The OTS/FDIC carried a risk – the risk being that the losses would be so large that would wind up costing the government money.

The government solved its problem – and it did it by taking away the rights of the senior debt holders to an orderly liquidation – when on the numbers given by the ultimate acquirer the senior debt was likely to be whole or near to whole.

The Government did this seemingly capriciously. It changed the order of creditors and the basis on which banks all across America raise wholesale funds.

Now there is not much raising of wholesale funds by banks at the moment. But after this deal there is likely to be less. It is simply the case that there is now a new risk for people who provide wholesale funding – and that risk is that the government will unilaterally abrogate their rights – without appeal, without due process and without accountability.

In the process the OTS and the FDIC have effectively removed the main low-cost source of funds of pretty well all banks in America. They will have put the fear-of-Government into such people globally. This is the opposite of moral hazard. In the Moral hazard case people take too many risks because they believe the government will reimburse their losses. But in this case people are going to take too few risks because they know that government might unilaterally remove their rights and property.

This was – by far – the least justified government action of this credit cycle. And it spells doom for any bank in America that is ultimately reliant senior (and hence well protected) but unsecured financing because it is so capricious.

Those banks are many – but we can start with Wachovia whose destiny (failure) is now nearly certain – and for whom the precedent is set. But after that we can go for all the banks including the champions such as Bank of America and Citigroup. Creditors now face confiscation of their rights by the US Government without oversight or audit or even process.

At that point there is no creditors and the economy collapses. The trust needed to make capitalism worked has been removed. I am not a conservative - but I will argue - along with many conservatives - that the most important function of government in a capitalist society is provision of a framework by which property rights can be defined and enforced as this is the key to making a capitalist society function. The Government is now acting as if the framework does not apply to them. That is bad whatever your political persuasion.

What next

The FDIC and OTS have won the battle with respect to WaMu. They got rid of WaMu without any cost to the taxpayer. The WSJ lauded that achievement. They really did get out of their WaMu risk quite neatly – and I will be the heads of those organisations went to bed feeling pretty pleased with themselves.

But in the process they have doomed about two thirds of the US banking system.

I am still a believer that government – whilst not stuck with great incentives will grope for right solutions. But that belief of this former (competent) public servant is being shaken to the core.

And whilst Wachovia and dozens of others will eventually hit the wall because of this decision, the Government will work out that it has a bad process before Bank of America fails.
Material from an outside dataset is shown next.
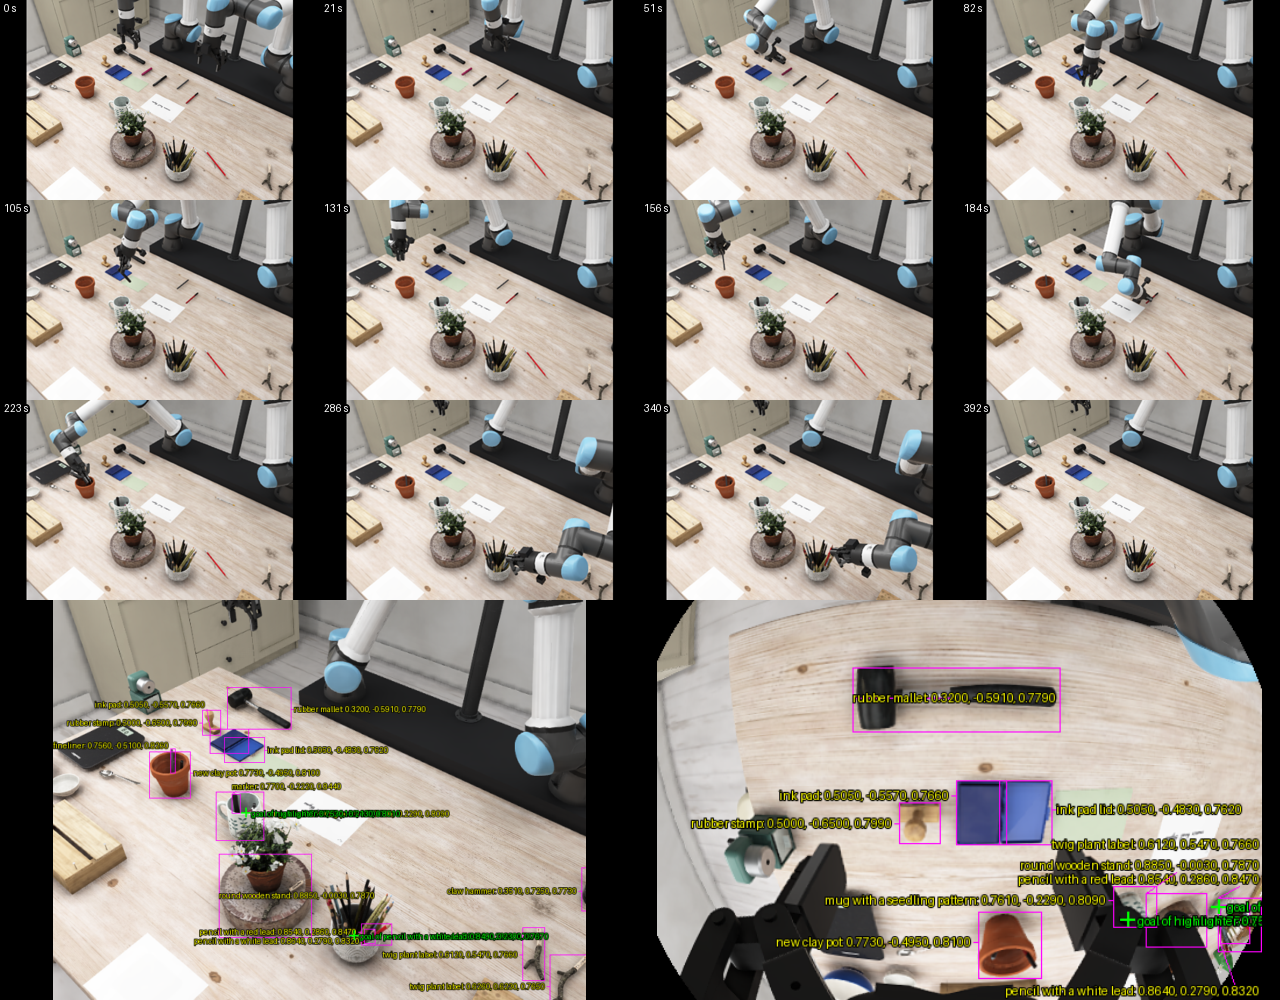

But I think it is time that the process is short circuited. The heads of the OTS (John Reich) and of the FDIC (Sheila Bair) should be sacked now and for cause. Mr Paulson better get control of this process and let it be known that the US has a process for dealing with senior creditors and making sure that their rights are honoured.

Otherwise heaven help us.

    Posted by on Saturday, September 27, 2008 at 12:15 PM in Economics, Financial System, Market Failure | Permalink  TrackBack (0)  Comments (33)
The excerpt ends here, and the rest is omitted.